La comparaison avec les impressionnistes, suggérée par le sous titre assez racoleur de l'exposition, ne tient pas, car ces derniers ont véritablement révolutionné la peinture alors que les macchiaioli vont certes aboutir à une véritable synthèse géométrique des formes et des figures, créée par la lumière même avec beaucoup de poésie, mais en restant dans le cadre d'une peinture réaliste, comme cette Route de Toscane peinte vers 1863 par Abbati avec ses ombres portées évoquant la chaleur accablante ou comme Le Cloitre de Santa Croce du même peintre, avec les taches blanches et brunes des marbres devenant lumineux sous le soleil. Plus tard, les artistes s’enhardissent en allant planter leur chevalet en plein air et les tableaux de Abbati, Borrani, Cabianca, Signorini réalisés autour de Florence reproduisent l’image de la nature d’une façon immédiate. A cette quête du plein air qui vient éclairer la palette des peintres, on peut ajouter leur regard sur la réalité des campagnes et la description de la vie intime bourgeoise qui renouvèle le tableau de genre à travers les sujets de la vie contemporaine de cette fin de siècle. Mais une des composantes essentielles des macchiaioli est leur engagement politique lié à l’Unité de l’Italie, au Risorgimento et à Garibaldi. C’est ici qu’ils se rapprochent de Giuseppe Verdi dont l’engagement politique est largement perceptible dans ses opéras. Les grandes toiles de Giovanni Fattori et de Silvestro Lega nous font immanquablement penser à Verdi.

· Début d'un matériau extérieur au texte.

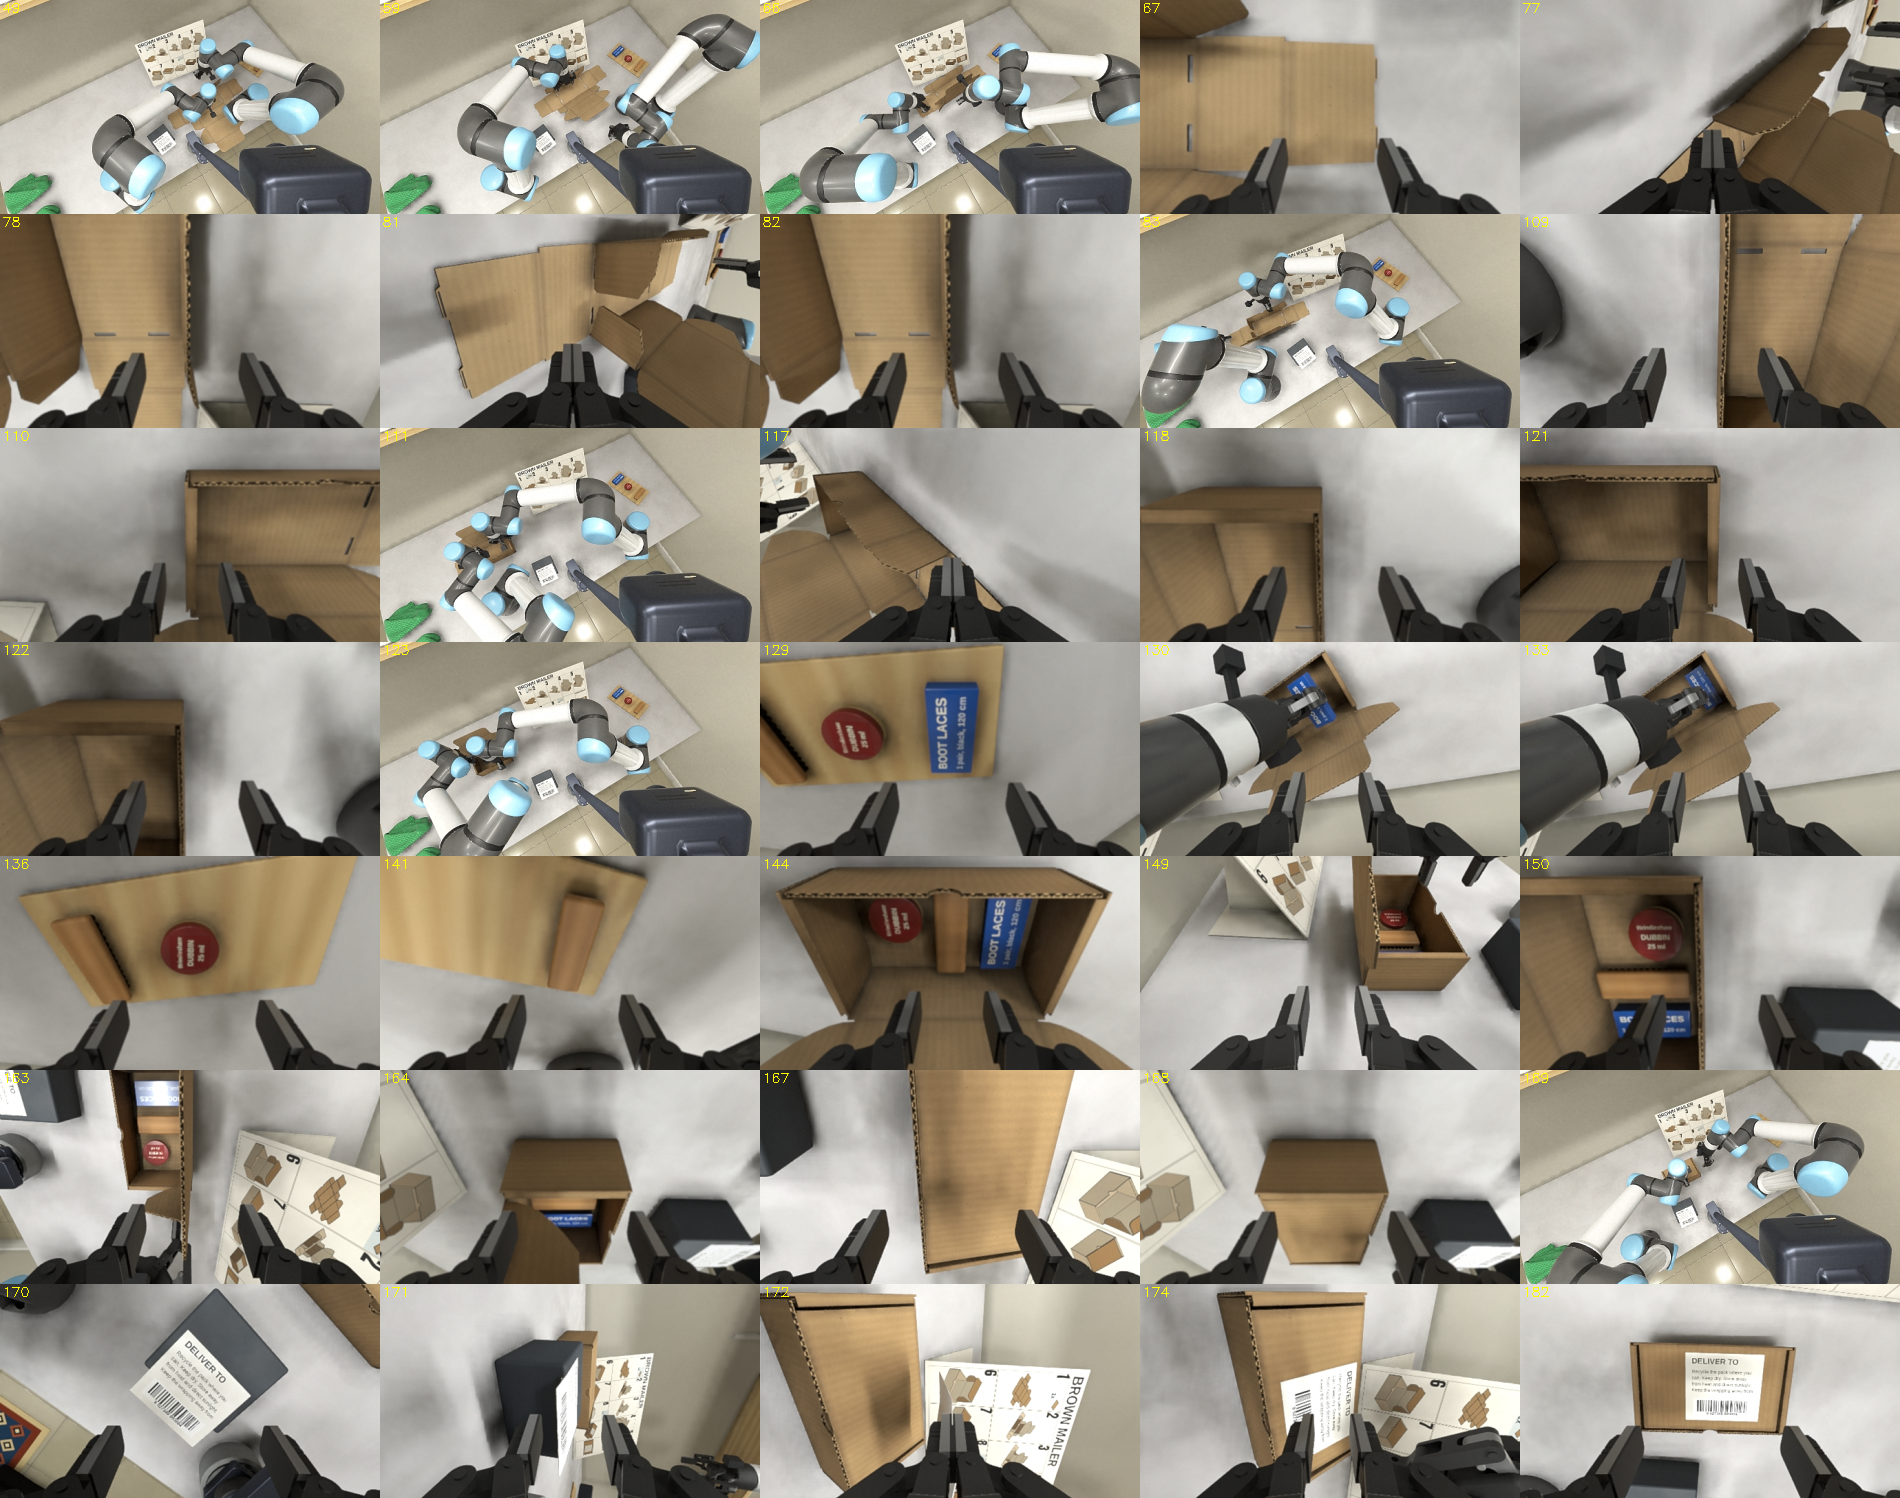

A sa naissance, il y a tout juste 200 ans, une grande partie de l'Italie est sous administration française et son bourg natal, Busseto est situé dans le département du Taro. Toute la carrière du musicien va se dérouler parallèlement à l'histoire de son pays et au Risorgimento dont son oeuvre se fera l'écho, et même la propagande, pour lutter contre l'emprise étrangère, française, puis autrichienne. On sait que le Va pensiero de Nabucco peut être considéré comme une sorte d'hymne national aujourd'hui encore, si l'on pense à Riccardo Muti haranguant Silvio Berlusconi à l'Opéra de Rome, avant que le public ne reprenne le Choeur des Hébreux à tue-tête. Cet engagement politique de la patrie opprimée parcourt toute l'oeuvre de Verdi. Dans I Lombardi alla prima crociata, le choeur O Signore del tetto natio vante sans aucune ambigüité la beauté de la terre natale. Son opéra "le plus ouvertement patriotique" reste La Battaglia di Legnano, dans lequel la violence des situations est extrême et, pourrait-on dire, parfaitement codifiée, comme elle le sera dans l'époque héroïque du cinéma soviétique (Jean-François Labie). Dans Attila, le roi des Huns est assimilé à l'envahisseur autrichien : Tu peux garder tout l'univers, pourvu que je conserve l'Italie lui chante Ezio. C'est à cette époque que les patriotes commencent à barbouiller les murs de Milan avec l'inscription Viva V.E.R.D.I. (Vittorio Emanuele Re D'Italia) pour narguer l'armée autrichienne.

Verdi transporte son engagement politique à l'Opéra de Paris pour les Vêpres siciliennes où la version française est même plus virulente que sa transposition italienne. On retrouvera des traces de l'engagement politique de Verdi en filigrane dans des ouvrages comme Simon Bocanegra, Un ballo in maschera, la Forza del destino et, bien sûr, Don Carlo. Dans une certaine mesure un opéra comme La Traviata dénonce un système social dominé par les hommes en même temps qu'il reflète sa propre position et sa liaison avec la cantatrice Giuseppina Strepponi qui deviendra sa seconde épouse en 1859, à la suite d'un mariage secret contracté à Collonges-sous-Salève (photo ci-dessus) alors possession du Royaume de Sardaigne et aujourd'hui en Haute-Savoie, à quelques centaines de mètres de la frontière du canton suisse de Genève.

Une fois de plus il est passionnant de confronter l'histoire de l'art et celle de la musique ; cette exposition du musée de l'Orangerie consacrée aux macchiaioli nous en offre une belle occasion.